The gubernatorial election results in Connecticut, if ‘results’ are the right word, as opposed to ‘ongoing situation comedy,’ brings to mind one of those old, semi-true anecdotes about the Nixon-Kennedy presidential election in 1960.
As Connecticut’s Republican gubernatorial candidate, Tom Foley, has discovered, when elections are close, urban districts often tend to find last-minute, misplaced bags of Democratic votes hiding in microwave ovens, waiting to be served.
And so it was that (at least as the story is told), with Nixon and Kennedy running close, the politicians in heavily Democratic Cook County (Chicago and environs) and heavily Republican DuPage County (west of Chicago) decided to play a little Election Night game.
The DuPage guys figured that if they reported their results first, before Cook County, then the Cook County guys would manufacture just enough votes to carry the day for Kennedy. The Cook County guys wanted to wait until DuPage County reported, just in case a ‘recount’ was needed to produce the right result.
On and on the counting went, with mysterious delays. Finally, DuPage County couldn’t stand it any longer and finished the count. Cook County took its sweet time. Congratulations, John Kennedy.
Connecticut Gov. M. Jodi Rell has sort-of-suggested that she may appoint the inevitable task force to examine why voting seemed to be such an adventure in Bridgeport and New Haven. But, in the meantime, we have a Democratic governor, Dan Malloy, who will sneak into a dark, underground bunker, drink whiskey with state employee labor union leaders, and emerge to announce that taxes are going to be raised to meet ‘emergencies.’

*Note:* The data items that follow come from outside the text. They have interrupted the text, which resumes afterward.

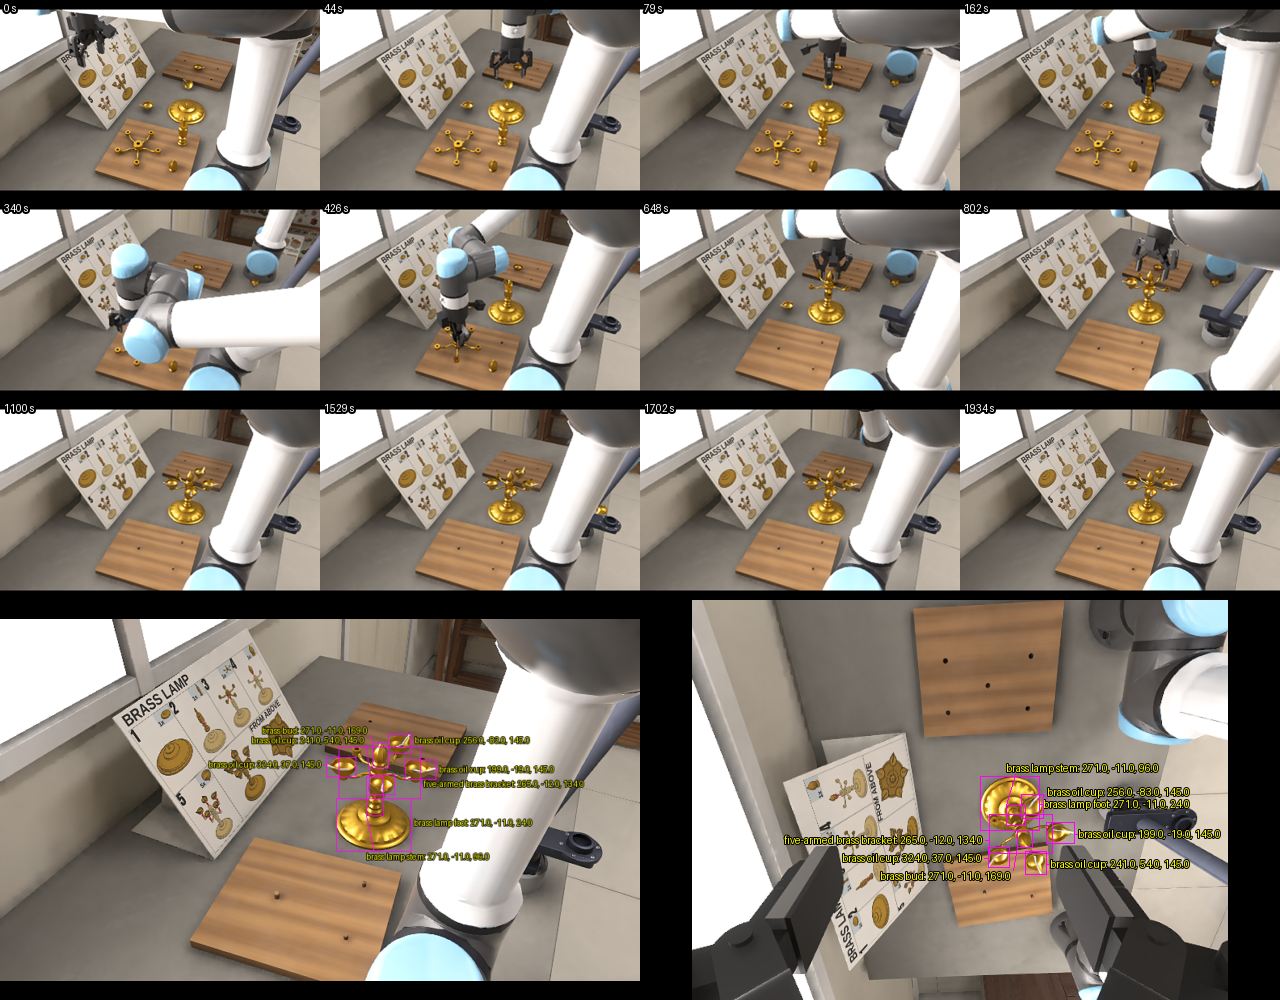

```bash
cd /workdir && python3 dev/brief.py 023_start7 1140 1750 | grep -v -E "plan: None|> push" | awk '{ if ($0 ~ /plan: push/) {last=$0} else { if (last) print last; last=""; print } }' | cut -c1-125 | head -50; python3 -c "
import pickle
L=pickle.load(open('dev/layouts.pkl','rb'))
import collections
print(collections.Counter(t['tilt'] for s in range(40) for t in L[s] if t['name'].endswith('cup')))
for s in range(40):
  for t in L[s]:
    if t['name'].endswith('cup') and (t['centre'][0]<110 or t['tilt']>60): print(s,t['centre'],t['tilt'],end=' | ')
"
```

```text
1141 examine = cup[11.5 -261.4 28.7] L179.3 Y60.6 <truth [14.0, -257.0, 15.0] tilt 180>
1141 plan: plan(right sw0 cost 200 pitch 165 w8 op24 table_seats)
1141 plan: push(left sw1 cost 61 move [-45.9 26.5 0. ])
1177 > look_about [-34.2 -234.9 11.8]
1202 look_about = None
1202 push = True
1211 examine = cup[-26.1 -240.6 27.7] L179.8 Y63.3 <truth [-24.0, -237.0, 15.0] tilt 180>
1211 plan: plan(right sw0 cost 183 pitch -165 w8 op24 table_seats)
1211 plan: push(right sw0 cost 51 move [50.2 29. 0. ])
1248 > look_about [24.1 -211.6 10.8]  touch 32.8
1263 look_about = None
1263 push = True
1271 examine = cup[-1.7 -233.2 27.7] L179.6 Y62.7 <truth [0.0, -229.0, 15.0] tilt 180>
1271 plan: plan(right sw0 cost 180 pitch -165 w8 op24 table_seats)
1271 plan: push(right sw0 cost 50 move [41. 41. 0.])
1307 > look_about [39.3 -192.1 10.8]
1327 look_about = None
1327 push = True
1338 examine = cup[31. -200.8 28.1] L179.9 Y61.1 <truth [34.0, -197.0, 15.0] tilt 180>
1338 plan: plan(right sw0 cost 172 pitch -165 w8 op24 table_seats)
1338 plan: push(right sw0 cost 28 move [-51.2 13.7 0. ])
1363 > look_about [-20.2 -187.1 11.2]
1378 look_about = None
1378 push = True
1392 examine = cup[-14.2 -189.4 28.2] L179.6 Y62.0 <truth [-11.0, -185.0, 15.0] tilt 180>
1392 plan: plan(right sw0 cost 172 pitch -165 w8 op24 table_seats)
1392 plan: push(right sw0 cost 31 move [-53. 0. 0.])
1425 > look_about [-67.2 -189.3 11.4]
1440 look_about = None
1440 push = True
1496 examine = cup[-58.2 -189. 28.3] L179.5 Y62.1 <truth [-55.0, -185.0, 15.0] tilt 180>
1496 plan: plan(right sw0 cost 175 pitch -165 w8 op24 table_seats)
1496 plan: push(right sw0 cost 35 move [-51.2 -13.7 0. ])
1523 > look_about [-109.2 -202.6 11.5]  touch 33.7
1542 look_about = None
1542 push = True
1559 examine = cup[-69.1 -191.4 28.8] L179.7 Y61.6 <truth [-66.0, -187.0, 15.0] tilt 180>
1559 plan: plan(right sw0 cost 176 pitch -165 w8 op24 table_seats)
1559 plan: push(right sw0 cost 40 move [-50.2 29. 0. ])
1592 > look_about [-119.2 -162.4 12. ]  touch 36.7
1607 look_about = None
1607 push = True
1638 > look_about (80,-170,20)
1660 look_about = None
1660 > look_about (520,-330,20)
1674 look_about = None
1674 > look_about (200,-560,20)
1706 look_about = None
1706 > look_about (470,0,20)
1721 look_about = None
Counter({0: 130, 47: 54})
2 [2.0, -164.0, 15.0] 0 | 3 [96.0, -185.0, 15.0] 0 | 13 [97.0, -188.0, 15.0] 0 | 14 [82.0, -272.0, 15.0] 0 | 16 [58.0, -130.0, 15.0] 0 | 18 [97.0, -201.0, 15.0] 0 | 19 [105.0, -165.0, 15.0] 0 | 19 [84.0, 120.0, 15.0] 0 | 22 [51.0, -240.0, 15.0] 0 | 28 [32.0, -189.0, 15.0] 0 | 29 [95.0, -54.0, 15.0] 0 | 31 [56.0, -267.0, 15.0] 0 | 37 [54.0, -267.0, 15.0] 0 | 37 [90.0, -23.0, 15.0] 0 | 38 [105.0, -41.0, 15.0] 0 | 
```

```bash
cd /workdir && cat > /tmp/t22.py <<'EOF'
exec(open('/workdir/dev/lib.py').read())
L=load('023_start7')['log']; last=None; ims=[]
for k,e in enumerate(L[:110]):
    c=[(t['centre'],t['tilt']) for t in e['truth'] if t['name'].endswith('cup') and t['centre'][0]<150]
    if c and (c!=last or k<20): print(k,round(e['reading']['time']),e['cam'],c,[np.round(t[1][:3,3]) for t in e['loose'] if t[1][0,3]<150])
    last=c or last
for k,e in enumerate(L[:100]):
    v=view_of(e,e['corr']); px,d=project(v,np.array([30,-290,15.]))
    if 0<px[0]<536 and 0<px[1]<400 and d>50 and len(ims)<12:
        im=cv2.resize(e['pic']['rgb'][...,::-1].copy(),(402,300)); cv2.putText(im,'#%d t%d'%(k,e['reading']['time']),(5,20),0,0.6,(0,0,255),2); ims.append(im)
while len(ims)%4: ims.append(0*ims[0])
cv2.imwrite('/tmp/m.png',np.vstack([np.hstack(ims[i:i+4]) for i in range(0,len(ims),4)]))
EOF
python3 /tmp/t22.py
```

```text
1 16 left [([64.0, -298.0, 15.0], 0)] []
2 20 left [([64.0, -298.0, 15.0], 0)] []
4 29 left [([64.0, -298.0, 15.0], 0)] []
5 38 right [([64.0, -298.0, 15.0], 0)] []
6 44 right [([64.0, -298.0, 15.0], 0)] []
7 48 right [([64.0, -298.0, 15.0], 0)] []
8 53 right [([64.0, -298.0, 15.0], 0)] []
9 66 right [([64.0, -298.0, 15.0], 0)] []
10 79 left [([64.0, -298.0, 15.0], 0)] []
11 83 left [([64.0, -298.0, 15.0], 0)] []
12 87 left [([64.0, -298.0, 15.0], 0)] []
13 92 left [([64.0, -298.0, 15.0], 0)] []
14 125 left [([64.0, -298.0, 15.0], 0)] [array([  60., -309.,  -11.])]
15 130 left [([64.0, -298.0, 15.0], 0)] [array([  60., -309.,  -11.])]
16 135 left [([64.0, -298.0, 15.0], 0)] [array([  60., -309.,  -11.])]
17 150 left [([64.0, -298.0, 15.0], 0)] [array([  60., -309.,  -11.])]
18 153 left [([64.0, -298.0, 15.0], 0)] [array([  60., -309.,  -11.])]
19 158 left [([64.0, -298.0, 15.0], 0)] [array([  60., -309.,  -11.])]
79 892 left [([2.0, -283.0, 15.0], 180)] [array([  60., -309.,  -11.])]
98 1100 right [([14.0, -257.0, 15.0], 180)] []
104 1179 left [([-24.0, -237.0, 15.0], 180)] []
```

No surprise, of course. The good citizens of Connecticut have been smart enough for many election cycles not to elect a Democratic governor — with the understanding that the General Assembly would always be Democratic, as God and careful redistricting intended.
The Bridgeport-New Haven mystery-ballots magic has changed all that; Connecticut residents are now faced with the nightmare of a new governor who won’t veto the worst of the nonsense — and will suggest elaborate tax-and-spend nonsense of his own.
Cohen the Columnist has a personal stake in all this, not only because he is a highly paid Hartford Business Journal columnist — and thus subject to the inevitable ‘tax the millionaires’ fever — but also because the low-key Cohen For Governor write-in campaign lost ground when all of his vote totals were sent down to Bridgeport for ‘processing.’
I would have been a very good governor. My vision for Connecticut was to enhance our position as one vast, prosperous, low-key suburban office park — with state government in place to plow the roads and parking lots, arrest the bad guys, and play nice with the white-collar employers who don’t really care whether Connecticut is a ‘good place to do business’ for manufacturers.
That’s what China is for. China doesn’t have a Democratic Party. That’s where manufacturers want to be.
Connecticut, home to three million folks suffering from less angst, less Tea Party fervor and more reelect-the-incumbents disease than almost anywhere else in America, would have been a laboratory for tranquil change under Gov. Cohen.
Cohen would have privatized every state service that could be found in the Yellow Pages phone book through commercial vendors.
He would have proposed doing away with the state House of Representatives, empowering a nonpartisan State Senate of 35 members to take over — meeting 60 days every other year to pass a resolution demanding that the guys on Death Row actually be executed.
But, no, the dream died in Bridgeport. They just found the Cohen write-in votes under a mattress. Too late.
Laurence D. Cohen is a freelance writer.